The Fuchsia Test Runner Framework enables developers to build tests for components using a variety of languages and runtimes and execute them on a target device. The framework provides test runner components that implement the fuchsia.test.Suite protocol and integrate with common language-specific testing frameworks such as GoogleTest (C++).

The test_manager component is responsible for running tests on a Fuchsia device. It examines components implementing the test suite protocol and launches them as child components. This means that test_manager is also responsible for providing capabilities to each test suite, creating what is commonly called the test realm.

Diagram showing how the Test Runner Framework provides interfaces for
developers to expose test suites and for developer tools to execute tests on
the Fuchsia device.

Developer tools such as ffx test communicate with the test_manager on the device to execute test suites and retrieve the results.

Test runners

Test runners are reusable adapters between the Test Runner Framework and common frameworks used by developers to write tests in their preferred language. Each test runner component exposes the fuchsia.test.Suite capability that enables the test_manager to enumerate and execute individual tests, and declares the appropriate execution runner with test framework support.

{
    // Execute tests using language-specific runner
    program: { runner: "elf_test_runner", },
    // Expose test suite protocol to test manager
    capabilities: [
        { protocol: "fuchsia.test.Suite" },
    ],
    expose: [
        {
            protocol: "fuchsia.test.Suite",
            from: "self",
        },
    ],
}

To simplify integration, the Test Runner Framework provides manifest shards for each language-specific runner. The following is an equivalent test runner CML for declaring the capabilities from the previous example component tests.

{
    include: [ "sys/testing/elf_test_runner.shard.cml" ]
}

Unit tests

Unit testing focuses on validating the individual units of code within your component and isolated from other components on the system. Unit tests should be hermetic, meaning that they do not require or provide additional capabilities outside of the test.

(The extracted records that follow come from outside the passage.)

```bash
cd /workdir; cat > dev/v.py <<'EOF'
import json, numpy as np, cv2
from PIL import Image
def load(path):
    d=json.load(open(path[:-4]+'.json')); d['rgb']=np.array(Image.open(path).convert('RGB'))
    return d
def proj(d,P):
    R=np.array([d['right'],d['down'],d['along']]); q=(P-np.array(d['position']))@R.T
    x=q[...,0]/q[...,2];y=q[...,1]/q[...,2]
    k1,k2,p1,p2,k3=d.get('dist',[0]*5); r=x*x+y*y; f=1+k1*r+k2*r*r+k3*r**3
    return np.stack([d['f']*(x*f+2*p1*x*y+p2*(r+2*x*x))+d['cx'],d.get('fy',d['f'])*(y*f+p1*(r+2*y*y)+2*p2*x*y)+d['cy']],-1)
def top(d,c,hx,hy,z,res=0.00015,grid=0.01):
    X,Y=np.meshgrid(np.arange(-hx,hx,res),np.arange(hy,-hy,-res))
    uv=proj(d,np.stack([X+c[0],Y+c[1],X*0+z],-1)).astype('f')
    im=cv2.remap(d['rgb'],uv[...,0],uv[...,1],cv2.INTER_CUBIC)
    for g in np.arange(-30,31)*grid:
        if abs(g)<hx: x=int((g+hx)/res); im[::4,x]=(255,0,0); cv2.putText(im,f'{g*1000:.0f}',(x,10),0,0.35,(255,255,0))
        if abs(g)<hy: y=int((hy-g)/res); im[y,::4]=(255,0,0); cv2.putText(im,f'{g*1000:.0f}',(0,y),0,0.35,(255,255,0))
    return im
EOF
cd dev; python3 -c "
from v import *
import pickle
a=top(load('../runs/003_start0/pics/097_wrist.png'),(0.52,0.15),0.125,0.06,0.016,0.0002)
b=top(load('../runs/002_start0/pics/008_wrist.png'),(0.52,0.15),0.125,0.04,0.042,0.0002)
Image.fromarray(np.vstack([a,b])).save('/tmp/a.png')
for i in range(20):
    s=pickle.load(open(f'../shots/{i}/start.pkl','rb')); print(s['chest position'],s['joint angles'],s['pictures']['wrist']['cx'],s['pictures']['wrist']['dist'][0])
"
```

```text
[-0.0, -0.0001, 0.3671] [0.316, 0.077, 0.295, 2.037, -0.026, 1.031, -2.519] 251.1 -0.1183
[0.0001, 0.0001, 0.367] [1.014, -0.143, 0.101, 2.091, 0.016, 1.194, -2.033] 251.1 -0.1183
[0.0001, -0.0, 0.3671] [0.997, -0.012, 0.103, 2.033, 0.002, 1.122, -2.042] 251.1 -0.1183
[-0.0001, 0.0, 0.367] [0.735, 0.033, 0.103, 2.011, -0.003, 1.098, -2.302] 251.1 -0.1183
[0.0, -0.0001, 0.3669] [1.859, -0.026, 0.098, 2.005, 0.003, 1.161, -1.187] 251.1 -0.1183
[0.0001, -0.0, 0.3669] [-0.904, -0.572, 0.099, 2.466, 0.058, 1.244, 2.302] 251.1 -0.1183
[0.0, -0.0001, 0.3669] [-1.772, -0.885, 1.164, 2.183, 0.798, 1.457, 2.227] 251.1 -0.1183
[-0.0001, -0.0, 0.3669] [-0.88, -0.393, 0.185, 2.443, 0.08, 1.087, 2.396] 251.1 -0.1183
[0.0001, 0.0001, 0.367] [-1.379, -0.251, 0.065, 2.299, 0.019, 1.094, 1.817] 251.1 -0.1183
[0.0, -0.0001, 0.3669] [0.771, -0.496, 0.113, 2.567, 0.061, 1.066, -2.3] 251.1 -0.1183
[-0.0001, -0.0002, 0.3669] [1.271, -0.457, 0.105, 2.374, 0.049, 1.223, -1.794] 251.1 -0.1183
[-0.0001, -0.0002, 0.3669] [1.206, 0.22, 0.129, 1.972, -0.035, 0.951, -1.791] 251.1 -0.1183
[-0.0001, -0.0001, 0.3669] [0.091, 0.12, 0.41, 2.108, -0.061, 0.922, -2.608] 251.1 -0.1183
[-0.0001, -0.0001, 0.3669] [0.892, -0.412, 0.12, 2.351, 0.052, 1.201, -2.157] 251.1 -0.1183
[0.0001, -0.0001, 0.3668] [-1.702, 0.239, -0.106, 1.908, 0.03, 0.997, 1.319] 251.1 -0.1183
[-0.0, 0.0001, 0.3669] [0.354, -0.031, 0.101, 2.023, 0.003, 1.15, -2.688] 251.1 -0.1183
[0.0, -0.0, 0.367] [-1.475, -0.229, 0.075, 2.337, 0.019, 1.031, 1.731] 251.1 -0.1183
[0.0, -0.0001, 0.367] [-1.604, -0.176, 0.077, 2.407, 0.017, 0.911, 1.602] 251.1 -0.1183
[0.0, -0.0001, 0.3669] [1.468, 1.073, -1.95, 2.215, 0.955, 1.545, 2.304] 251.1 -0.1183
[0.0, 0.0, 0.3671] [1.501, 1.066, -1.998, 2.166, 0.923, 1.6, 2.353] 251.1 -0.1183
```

The Fuchsia SDK provides additional templates to facilitate the creation of unit test components:

  • fuchsia_cc_test(): Compiles the C++ source code into a test binary. When added to a package, this rule also generates a minimal component manifest that references the test binary and requires no additional capabilities.
  • fuchsia_test_package(): Generates a Fuchsia package containing one or more test components and their dependencies.

Below is an example BUILD.bazel snippet for including unit tests:

load(
    "fuchsia_cc_test",
    "fuchsia_select",
    "fuchsia_test_package",
)

fuchsia_cc_test(
    name = "hello_world_test",
    srcs = ["hello_world_test.cc"],
    deps = fuchsia_select({
      "@platforms//os:fuchsia": [
        "@fuchsia_sdk//pkg/fdio",
        "@fuchsia_sdk//pkg/syslog",
      ],
    }),
)

fuchsia_test_package(
    name = "unit_test_pkg",
    visibility = ["//visibility:public"],
    deps = [
      ":hello_world_test",
    ],
)

Exercise: Echo unit tests

In this exercise, you'll add unit tests to the echo component with the Test Runner Framework and run those tests in a FEMU environment.

After you complete this section, the project should have the following directory structure:

//fuchsia-codelab/echo
                  |- BUILD.bazel
                  |- meta
                  |   |- echo.cml
                  |
                  |- echo_component.cc
                  |- echo_component.h
                  |- echo_unittest.cc 
                  |- main.cc
  • echo_unittest.cc: Source code for the C++ unit tests.

Implement unit tests

Unit tests verify that the internal functions of the component behave as expected. For the echo component, you'll validate that the greeting() function used in the previous exercise returns the expected values.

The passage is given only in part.